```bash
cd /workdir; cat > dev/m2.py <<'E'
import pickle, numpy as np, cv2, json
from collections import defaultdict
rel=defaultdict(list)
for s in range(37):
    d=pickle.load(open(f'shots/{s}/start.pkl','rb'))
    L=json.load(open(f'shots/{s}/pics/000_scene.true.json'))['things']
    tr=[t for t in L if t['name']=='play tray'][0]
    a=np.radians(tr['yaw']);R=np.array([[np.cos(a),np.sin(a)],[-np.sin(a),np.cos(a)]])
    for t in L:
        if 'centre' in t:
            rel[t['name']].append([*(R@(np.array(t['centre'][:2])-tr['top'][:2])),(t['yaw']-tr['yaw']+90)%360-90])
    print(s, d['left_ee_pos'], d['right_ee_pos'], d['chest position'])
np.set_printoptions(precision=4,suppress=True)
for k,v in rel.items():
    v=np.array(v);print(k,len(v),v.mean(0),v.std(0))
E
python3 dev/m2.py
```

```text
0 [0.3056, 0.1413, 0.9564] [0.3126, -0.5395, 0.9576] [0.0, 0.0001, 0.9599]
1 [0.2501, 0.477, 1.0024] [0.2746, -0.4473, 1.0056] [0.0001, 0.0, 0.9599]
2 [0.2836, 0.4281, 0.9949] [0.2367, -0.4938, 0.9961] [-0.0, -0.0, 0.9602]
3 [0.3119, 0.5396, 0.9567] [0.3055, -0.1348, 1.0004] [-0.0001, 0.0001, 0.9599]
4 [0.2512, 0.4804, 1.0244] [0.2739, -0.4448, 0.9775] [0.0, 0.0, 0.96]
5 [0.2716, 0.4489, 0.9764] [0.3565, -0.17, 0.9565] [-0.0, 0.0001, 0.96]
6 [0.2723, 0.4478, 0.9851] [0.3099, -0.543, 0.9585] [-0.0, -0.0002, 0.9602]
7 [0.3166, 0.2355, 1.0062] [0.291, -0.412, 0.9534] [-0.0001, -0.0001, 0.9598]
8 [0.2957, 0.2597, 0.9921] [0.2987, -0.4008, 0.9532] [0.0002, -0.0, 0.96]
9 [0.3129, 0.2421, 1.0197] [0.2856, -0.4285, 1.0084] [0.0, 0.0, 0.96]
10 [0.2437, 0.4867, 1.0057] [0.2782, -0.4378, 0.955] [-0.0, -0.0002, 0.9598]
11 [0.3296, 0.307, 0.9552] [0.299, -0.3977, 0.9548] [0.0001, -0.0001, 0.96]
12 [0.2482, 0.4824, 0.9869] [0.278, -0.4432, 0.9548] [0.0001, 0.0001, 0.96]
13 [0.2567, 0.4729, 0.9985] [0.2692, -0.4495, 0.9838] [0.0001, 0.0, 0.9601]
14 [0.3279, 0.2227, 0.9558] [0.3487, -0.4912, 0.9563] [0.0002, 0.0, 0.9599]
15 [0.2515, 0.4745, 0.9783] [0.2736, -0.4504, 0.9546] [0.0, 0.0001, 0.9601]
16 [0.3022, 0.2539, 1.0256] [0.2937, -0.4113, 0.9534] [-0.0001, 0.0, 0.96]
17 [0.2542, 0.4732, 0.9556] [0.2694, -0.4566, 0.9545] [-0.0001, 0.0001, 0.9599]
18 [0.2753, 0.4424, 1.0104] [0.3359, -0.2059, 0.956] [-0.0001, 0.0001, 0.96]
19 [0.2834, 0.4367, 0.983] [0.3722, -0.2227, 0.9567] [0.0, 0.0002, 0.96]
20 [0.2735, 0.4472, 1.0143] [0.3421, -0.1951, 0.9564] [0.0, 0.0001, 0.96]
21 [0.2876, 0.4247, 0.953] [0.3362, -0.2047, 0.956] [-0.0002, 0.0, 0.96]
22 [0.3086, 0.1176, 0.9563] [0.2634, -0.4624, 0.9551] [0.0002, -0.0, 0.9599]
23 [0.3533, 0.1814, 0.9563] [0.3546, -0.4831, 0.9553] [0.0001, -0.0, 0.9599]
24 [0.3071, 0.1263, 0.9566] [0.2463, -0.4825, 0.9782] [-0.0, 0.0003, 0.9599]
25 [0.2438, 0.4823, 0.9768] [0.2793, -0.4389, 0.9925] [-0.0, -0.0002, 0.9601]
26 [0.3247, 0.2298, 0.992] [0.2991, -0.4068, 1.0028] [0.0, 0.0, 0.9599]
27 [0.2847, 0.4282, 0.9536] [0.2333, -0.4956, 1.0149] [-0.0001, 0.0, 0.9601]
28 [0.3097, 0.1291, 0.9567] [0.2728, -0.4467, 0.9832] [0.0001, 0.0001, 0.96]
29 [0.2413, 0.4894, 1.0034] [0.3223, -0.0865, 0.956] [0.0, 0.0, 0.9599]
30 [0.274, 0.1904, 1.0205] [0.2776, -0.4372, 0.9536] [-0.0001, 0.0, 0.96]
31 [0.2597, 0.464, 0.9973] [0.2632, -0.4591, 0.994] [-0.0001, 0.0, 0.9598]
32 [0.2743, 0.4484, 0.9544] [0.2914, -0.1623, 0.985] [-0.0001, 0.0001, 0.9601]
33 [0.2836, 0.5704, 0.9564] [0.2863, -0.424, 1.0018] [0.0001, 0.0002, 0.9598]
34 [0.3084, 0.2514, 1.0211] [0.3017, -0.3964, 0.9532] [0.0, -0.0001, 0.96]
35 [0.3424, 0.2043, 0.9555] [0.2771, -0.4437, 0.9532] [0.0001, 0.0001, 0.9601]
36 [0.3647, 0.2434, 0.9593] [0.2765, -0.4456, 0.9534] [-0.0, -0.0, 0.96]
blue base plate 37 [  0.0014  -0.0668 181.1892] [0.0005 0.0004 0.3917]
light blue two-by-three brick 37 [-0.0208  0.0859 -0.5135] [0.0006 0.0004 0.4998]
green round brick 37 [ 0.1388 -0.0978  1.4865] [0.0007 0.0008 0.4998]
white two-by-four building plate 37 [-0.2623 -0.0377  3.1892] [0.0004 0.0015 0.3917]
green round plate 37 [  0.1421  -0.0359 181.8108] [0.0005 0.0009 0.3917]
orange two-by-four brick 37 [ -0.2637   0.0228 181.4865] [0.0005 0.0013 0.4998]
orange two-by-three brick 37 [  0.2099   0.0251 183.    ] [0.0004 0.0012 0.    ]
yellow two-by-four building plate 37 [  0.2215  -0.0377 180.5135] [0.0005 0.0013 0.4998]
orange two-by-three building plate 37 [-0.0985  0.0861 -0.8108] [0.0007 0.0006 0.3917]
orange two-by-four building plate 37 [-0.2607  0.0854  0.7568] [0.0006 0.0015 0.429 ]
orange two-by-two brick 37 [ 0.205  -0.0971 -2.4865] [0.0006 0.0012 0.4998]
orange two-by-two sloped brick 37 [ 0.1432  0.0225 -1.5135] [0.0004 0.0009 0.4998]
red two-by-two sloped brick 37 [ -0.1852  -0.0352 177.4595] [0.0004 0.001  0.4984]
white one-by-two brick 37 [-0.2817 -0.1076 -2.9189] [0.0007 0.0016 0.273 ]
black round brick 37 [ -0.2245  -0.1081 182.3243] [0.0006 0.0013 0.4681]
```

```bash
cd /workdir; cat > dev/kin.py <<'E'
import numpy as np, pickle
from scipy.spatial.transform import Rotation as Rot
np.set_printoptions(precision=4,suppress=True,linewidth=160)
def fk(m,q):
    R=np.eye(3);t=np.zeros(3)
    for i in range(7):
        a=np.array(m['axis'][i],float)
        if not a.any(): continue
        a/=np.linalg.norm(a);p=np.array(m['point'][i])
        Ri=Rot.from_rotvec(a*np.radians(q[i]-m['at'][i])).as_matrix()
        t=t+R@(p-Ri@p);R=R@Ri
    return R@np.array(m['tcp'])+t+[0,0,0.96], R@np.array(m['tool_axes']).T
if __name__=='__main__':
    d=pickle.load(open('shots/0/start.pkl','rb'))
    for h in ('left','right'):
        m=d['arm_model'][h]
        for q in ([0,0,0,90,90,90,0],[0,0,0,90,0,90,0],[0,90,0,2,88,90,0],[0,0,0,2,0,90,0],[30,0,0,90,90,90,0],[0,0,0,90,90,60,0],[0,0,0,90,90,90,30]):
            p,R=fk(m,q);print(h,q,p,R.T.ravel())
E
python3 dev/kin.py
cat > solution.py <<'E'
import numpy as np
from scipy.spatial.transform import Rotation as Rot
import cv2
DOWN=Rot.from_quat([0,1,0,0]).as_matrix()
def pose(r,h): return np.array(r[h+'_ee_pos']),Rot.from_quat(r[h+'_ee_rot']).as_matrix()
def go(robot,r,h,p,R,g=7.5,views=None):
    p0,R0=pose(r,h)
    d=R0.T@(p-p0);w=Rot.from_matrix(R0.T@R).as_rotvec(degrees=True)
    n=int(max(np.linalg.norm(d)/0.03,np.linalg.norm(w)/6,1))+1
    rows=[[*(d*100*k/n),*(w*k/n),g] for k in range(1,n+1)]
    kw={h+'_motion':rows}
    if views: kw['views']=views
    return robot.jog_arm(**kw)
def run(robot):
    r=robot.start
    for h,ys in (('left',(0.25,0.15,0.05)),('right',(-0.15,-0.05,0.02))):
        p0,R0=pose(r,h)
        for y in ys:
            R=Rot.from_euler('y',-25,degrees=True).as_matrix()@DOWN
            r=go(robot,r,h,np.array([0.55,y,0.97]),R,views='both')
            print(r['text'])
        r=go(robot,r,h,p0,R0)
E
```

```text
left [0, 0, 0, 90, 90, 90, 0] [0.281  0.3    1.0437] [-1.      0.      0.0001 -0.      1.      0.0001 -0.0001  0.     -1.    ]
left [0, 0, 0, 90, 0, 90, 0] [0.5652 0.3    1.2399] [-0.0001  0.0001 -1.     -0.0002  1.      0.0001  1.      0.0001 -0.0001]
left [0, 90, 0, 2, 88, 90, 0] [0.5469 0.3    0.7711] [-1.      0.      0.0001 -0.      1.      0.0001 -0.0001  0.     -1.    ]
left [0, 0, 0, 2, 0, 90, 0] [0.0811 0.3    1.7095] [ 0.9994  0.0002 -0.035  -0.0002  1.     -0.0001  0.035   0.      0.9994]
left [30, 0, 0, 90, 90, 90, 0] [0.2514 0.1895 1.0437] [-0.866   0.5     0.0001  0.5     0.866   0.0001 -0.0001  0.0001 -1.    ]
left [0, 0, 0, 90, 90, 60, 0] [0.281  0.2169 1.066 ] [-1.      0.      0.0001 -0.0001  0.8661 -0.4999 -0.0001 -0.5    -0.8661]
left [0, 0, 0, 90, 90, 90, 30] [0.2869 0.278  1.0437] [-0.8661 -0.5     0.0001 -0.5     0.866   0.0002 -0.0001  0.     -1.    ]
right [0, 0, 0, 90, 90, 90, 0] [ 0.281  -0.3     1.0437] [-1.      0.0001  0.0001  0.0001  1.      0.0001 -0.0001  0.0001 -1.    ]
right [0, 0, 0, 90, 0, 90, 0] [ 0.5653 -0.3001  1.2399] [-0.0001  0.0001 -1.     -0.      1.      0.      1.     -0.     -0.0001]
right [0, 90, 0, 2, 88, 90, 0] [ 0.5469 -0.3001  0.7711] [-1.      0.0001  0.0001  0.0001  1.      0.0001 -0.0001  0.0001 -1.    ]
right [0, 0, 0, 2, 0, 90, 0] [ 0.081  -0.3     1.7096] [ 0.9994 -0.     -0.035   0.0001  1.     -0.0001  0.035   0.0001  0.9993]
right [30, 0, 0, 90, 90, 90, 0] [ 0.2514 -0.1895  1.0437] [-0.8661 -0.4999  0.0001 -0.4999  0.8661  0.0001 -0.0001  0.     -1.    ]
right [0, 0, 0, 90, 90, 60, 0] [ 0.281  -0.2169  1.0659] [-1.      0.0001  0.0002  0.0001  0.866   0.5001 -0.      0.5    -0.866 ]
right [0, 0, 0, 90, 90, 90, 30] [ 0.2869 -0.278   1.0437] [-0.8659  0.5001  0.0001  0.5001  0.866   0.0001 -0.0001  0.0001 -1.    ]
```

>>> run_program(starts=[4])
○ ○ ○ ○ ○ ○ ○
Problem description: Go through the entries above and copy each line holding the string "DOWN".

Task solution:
DOWN=Rot.from_quat([0,1,0,0]).as_matrix()
            R=Rot.from_euler('y',-25,degrees=True).as_matrix()@DOWN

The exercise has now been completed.